No outro dia quando acordamos tinha um bilhete na mesinha de cabeceira. Fiquei super curiosa e o peguei para ler. “Limpo aquilo que consome todos os dias. Aquele branquinho, pequeno que vem dentro de uma casca amarela e levinha. Ele tem um casamento perfeito com um sujeito que ora está listrado ora está vermelho. Quem sou eu?”
__ Caramba! O avô pegou pesado.
Comecei a procurar em todos os lugares sem ao menos saber o significado do enigma. Revirei o meu quarto e Bile chegou no momento em eu jogava as roupas do baú encima da cama.
__ O que está fazendo garotinha?
__ Estou procurando o que está no bilhete. Ainda não sei o que é, mas vai que encontro mesmo assim.
__ Que ânimo. Antes de escovar os dentes, tomar o café.

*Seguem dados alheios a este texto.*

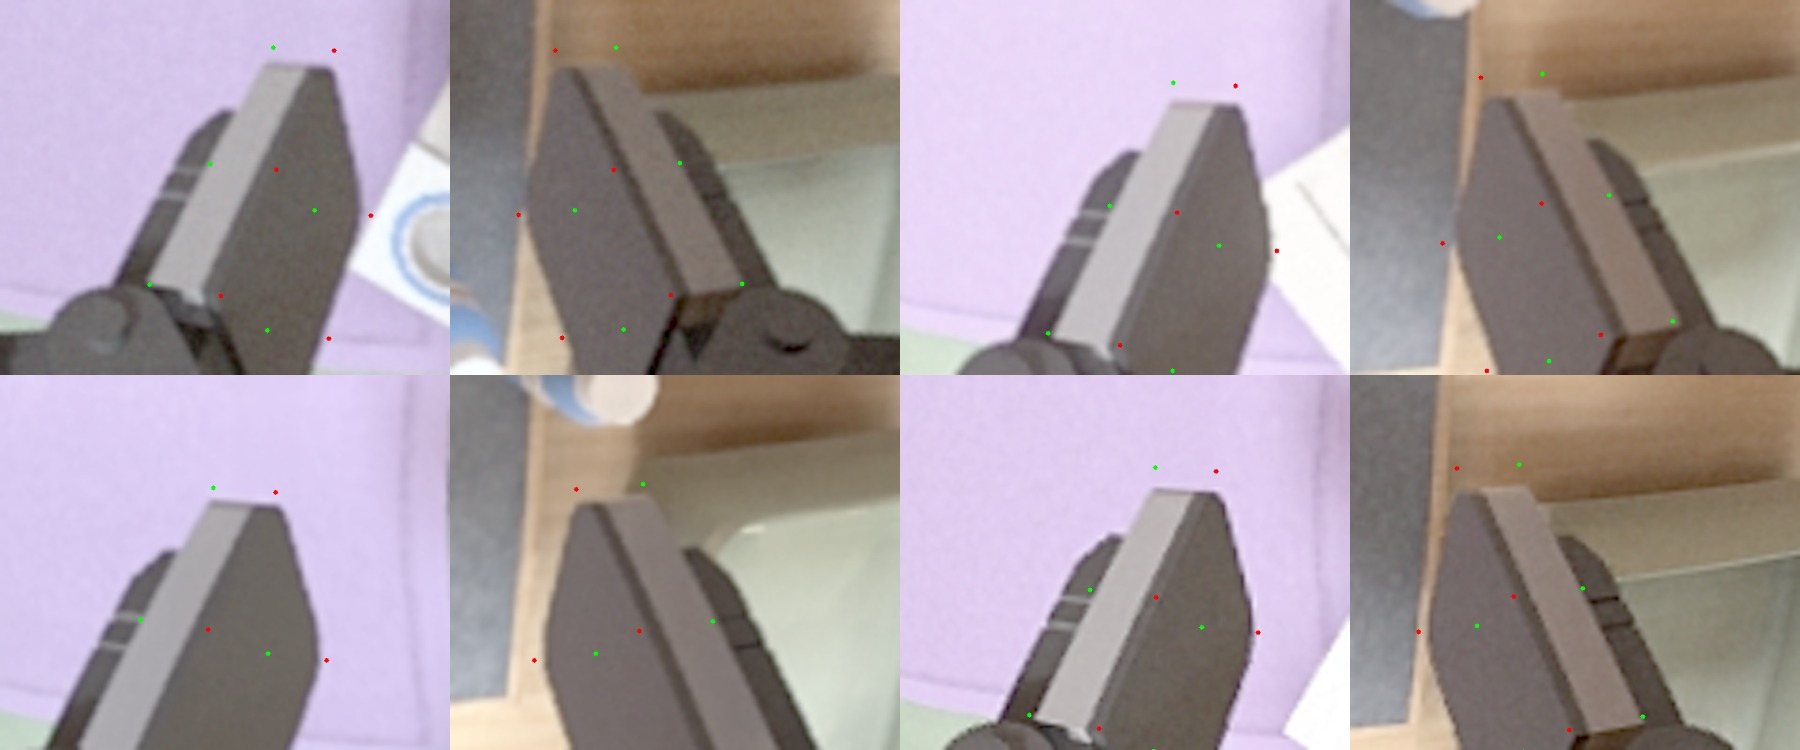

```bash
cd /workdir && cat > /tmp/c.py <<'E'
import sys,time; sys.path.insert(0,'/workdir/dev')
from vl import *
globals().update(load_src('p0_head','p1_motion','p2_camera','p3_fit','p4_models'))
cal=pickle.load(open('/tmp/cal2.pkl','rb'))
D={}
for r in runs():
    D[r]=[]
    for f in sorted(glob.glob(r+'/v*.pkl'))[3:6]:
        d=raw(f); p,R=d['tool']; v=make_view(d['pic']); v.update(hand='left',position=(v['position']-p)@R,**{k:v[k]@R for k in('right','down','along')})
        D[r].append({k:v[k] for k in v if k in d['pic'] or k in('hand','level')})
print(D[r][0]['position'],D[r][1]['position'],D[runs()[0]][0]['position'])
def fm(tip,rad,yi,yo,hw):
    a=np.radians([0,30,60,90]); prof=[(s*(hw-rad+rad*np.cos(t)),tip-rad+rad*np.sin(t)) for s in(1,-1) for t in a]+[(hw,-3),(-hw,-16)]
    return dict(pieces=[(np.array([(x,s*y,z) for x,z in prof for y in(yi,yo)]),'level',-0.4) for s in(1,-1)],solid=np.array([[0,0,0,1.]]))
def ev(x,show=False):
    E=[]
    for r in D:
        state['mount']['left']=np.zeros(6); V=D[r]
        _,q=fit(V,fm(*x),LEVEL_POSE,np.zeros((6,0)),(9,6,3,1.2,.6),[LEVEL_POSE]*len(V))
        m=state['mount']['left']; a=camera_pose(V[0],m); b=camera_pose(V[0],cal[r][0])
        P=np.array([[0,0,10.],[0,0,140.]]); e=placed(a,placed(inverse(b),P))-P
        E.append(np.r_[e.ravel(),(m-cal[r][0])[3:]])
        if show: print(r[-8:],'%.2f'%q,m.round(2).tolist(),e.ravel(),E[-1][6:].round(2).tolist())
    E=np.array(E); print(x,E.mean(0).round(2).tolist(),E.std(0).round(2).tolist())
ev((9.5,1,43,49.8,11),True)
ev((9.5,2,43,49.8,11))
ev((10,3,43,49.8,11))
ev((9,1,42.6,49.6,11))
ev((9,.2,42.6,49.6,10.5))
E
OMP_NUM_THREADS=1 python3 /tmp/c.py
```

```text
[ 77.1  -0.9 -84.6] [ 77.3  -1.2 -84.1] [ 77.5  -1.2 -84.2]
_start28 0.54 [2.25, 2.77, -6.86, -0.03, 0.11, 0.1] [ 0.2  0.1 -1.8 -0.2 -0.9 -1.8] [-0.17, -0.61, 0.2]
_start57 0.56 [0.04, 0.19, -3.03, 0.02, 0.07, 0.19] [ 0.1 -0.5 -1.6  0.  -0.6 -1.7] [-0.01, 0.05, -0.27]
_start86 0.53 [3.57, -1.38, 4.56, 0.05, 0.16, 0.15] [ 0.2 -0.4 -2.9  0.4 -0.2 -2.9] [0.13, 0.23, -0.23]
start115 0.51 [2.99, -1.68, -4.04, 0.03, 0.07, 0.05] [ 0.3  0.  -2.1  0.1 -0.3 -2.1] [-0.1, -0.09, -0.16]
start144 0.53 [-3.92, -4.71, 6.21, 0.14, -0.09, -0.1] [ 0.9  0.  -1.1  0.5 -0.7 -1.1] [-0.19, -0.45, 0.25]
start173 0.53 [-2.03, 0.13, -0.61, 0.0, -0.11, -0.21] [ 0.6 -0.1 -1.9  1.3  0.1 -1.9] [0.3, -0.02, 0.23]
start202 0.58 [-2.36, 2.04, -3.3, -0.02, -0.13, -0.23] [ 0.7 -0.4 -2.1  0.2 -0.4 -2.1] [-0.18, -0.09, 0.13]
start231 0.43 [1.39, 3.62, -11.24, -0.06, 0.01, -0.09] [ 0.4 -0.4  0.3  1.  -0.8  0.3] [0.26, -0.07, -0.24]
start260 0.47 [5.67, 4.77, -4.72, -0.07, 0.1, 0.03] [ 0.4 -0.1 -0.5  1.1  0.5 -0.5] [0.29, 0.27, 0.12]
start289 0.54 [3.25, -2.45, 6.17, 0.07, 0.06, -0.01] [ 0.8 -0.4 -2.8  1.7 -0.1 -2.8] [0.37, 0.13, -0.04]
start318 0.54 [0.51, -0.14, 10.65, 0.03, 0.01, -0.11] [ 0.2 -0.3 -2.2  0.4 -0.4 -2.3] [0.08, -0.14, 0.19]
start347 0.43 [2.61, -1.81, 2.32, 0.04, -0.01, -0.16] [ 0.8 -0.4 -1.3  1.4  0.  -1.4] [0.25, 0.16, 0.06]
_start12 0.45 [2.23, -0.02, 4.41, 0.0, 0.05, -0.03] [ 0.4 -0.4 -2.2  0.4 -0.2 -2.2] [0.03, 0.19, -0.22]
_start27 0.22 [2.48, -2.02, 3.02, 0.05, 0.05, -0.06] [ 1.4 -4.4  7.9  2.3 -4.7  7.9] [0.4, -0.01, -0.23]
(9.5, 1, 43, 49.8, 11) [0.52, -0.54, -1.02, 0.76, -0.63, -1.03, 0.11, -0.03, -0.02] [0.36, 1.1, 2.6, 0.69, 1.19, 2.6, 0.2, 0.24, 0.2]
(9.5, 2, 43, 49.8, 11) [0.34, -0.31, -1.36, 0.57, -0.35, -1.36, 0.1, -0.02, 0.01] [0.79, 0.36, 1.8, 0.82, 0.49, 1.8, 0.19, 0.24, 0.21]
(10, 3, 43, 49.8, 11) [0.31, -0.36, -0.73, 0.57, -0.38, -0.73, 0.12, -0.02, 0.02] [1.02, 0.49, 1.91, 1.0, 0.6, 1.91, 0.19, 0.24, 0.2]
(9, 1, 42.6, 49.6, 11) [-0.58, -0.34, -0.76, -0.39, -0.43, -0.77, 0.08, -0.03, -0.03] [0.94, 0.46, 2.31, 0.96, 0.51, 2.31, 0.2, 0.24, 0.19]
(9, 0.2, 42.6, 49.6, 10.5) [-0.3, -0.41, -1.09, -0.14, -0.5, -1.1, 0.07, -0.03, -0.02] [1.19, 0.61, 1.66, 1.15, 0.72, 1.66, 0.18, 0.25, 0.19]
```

Vamos fazer assim: você escova, come, arruma essa bagunça, aí depois pode explorar o sítio.
__ Ah não! Vô.
__ Anda mocinha!
Depois de todos tomarmos café da manhã, partirmos para nossa aventura do dia. Essa parada serviu para eu pensar melhor sobre a pista e acabei descobrindo o que é. A coisa branca é o arroz que casa com feijão. O que limpa o arroz é o pilão. Fui correndo para o barracão onde são guardadas as sementes, pois lá tinha um, mas não achei nada. Sorte que lembrei do pilão que fica perto das bananeiras, que é movido à água. Procurei bastante até encontrar um envelope em um saquinho, escondido embaixo de uma pedra perto do pilão. Abri o saco e o envelope, tinha uma moeda grande prateada, uma moeda antiga datada de 1876. Fiquei atenta à próxima pista.
“Algum maluco já fez sorvete de mim. Muitos acham estranho. Minha primavera é inverno. Estou no norte, nordeste e centro-oeste. Posso ser simples e às vezes arisco. Muitos gostam de mim, mas muitos também não me suportam, enjoam ao sentir meu cheiro. Quem sou eu?” Essa foi muito fácil. Obvio que é o pequi. O próximo objeto e a próxima pista devem estar no pequizeiro, o problema é saber qual. Temos um pomar deles. Ah! Já sei. Meus avós escreveram as iniciais deles em um dos pequizeiros e atrás dele eu fui. No pomar tinham cerca de trinta pés de pequi, alguns eram diferentes seus galhos pareciam cordas penduras. Andei bastante até encontrar um B e um M entalhados em um tronco, e lá estava um saquinho com outra moeda (esta era de ouro de 1892) e a próxima pista.
__ Gabriela vem me ajudar no almoço. __ Dona Joana gritou da janela da cozinha. Ela é a mãe do Luiz e da Adriana.
__ Já vou. __ Seria bom dá um descanso e fui ajudá-la.
Depois do almoço nós três voltamos para a aventura. Cada um foi desvendar o enigma dos bilhetes. No meu estava escrito assim: “Faço bem e às vezes faço mal. Pintou sujeira, estou lá. Na maioria das vezes sou duas caras. Quem sou eu?” O vovô dessa vez facilitou as coisas, a peça do enigma é uma enxada. Como não saberia, se foi a coisa que me atormentou por muito tempo. Fui até o quarto das ferramentas e procurei enxada por enxada e encontrei em uma que estava encostada atrás da porta. Uma moeda de bronze de 1746 e outro bilhete. “Pena que a brincadeira acabou, mas o tempo está rolando tic tac tic tac.” Fui correndo atrás de todos os relógios da casa, parece que o Bile fez a mesma coisa com os outros, pois nos encontramos diversas vezes correndo pela casa. Encontrei o último objeto atrás do relógio do meu quarto, uma moeda de prata de 1627 e um bilhete diferente. “Espero que tenha tido uma grande aventura. Nos próximos dias terão boas surpresas. Te espero no lugar de sempre.” Fiquei super curiosa, tive que esperar até a noite.
Em volta da fogueira todos mostraram suas conquistas, eu minhas moedas, Luiz as figurinhas antigas e a Adriana as joias da minha avó. Bile disse que nós poderíamos ficar com os objetos, que eles valiam muito, mas só poderíamos usar quando fossemos mais velhos. Terminamos a noite imaginando o que o vovô estava aprontando para os dias seguintes.